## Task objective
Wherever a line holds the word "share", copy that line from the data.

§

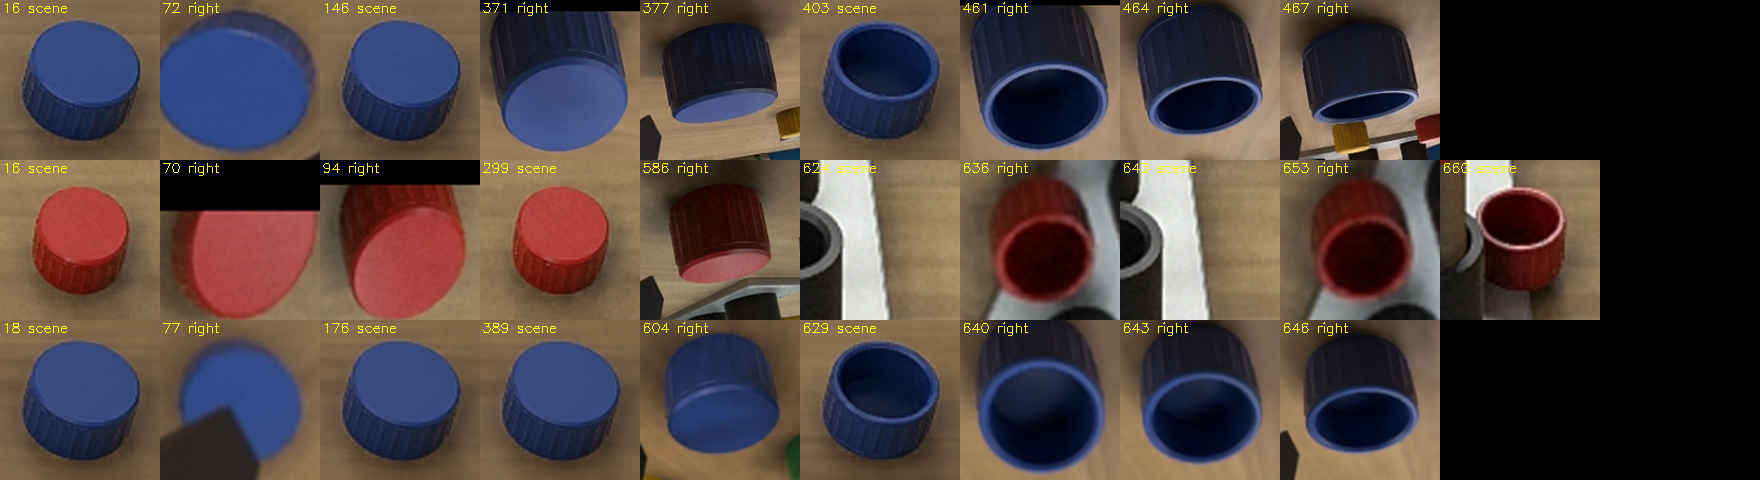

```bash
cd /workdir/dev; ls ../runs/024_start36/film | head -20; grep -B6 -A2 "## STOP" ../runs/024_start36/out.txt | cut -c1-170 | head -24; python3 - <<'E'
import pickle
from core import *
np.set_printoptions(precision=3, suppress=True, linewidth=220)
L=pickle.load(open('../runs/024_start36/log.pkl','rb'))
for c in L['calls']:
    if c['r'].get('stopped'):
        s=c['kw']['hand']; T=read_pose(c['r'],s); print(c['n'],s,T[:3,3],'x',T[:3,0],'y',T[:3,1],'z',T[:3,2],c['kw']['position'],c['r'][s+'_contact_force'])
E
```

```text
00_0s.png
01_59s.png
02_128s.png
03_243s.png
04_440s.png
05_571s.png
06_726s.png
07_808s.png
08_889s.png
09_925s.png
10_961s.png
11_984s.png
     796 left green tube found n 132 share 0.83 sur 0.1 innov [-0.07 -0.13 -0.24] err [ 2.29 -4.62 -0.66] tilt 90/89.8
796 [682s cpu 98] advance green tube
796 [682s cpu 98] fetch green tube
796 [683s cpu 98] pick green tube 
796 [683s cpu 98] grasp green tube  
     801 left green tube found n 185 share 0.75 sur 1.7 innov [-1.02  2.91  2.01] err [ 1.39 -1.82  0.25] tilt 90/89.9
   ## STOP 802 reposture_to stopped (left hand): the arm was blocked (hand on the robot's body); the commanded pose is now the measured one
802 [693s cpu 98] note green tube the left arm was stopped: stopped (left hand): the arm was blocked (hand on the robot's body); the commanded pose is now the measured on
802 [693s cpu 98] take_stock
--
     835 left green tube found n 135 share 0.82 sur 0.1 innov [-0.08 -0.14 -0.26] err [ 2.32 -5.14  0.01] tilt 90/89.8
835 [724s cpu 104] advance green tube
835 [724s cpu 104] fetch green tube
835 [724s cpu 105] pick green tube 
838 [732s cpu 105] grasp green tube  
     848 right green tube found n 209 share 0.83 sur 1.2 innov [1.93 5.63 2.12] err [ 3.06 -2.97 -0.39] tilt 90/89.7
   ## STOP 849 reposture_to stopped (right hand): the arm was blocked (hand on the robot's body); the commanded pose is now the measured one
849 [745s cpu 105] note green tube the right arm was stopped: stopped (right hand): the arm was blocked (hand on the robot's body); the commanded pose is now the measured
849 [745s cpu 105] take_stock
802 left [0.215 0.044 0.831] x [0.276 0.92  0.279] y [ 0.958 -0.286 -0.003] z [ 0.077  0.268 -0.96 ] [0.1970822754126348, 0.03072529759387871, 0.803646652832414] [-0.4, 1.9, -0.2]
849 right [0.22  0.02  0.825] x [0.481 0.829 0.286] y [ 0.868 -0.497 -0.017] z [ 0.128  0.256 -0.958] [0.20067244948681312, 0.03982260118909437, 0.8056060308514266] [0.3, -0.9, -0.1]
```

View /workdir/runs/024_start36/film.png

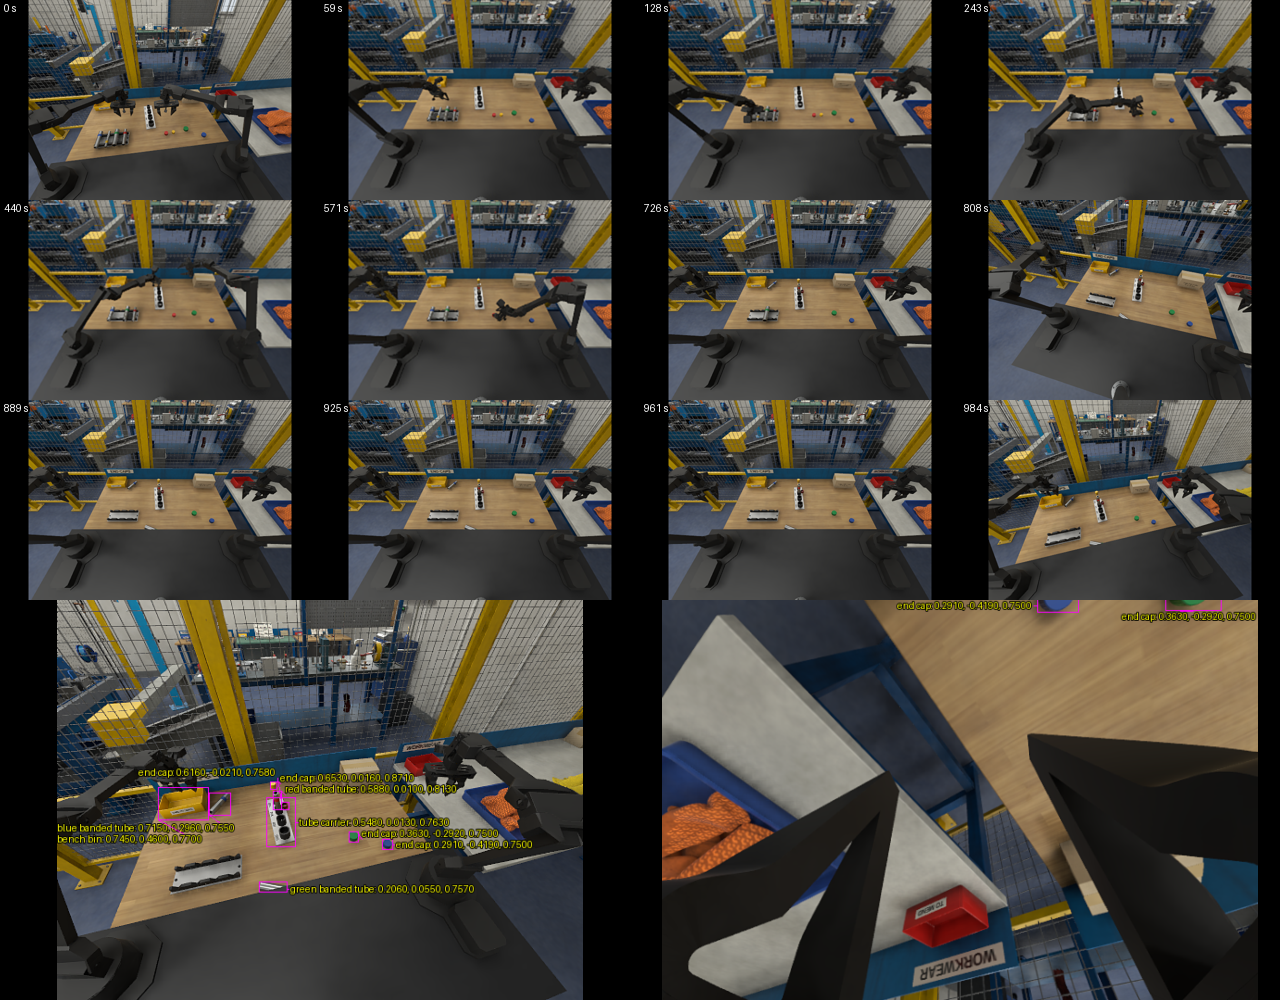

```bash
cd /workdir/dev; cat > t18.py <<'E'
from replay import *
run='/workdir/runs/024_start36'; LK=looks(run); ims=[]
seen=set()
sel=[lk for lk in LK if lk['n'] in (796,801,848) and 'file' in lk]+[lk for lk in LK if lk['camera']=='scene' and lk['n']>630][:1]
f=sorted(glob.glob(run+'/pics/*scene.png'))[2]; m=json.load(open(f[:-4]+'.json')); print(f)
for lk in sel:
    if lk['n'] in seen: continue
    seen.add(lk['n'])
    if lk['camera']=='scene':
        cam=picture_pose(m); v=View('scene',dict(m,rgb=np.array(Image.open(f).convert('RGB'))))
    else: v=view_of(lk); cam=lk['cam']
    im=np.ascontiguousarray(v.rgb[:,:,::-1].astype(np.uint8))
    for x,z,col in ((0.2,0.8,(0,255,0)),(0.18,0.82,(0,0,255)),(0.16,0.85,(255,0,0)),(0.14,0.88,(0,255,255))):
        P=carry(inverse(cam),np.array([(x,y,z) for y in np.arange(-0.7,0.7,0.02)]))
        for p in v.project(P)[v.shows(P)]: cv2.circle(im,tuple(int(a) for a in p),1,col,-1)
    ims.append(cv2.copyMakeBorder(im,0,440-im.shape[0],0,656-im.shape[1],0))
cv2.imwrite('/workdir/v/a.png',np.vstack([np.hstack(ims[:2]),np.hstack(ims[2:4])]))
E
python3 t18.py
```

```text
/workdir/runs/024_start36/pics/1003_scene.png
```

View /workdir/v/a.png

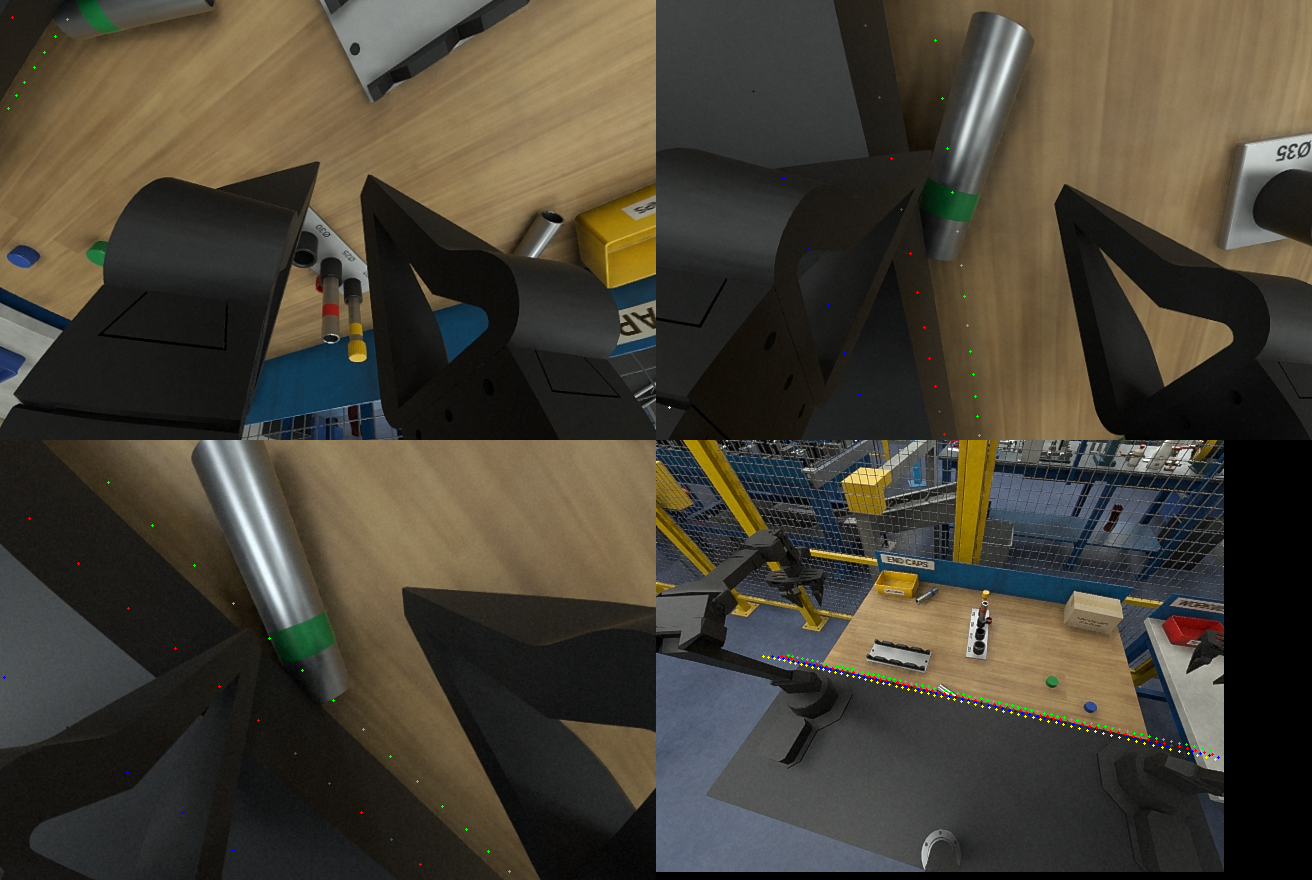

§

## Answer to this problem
     796 left green tube found n 132 share 0.83 sur 0.1 innov [-0.07 -0.13 -0.24] err [ 2.29 -4.62 -0.66] tilt 90/89.8
     801 left green tube found n 185 share 0.75 sur 1.7 innov [-1.02  2.91  2.01] err [ 1.39 -1.82  0.25] tilt 90/89.9
     835 left green tube found n 135 share 0.82 sur 0.1 innov [-0.08 -0.14 -0.26] err [ 2.32 -5.14  0.01] tilt 90/89.8
     848 right green tube found n 209 share 0.83 sur 1.2 innov [1.93 5.63 2.12] err [ 3.06 -2.97 -0.39] tilt 90/89.7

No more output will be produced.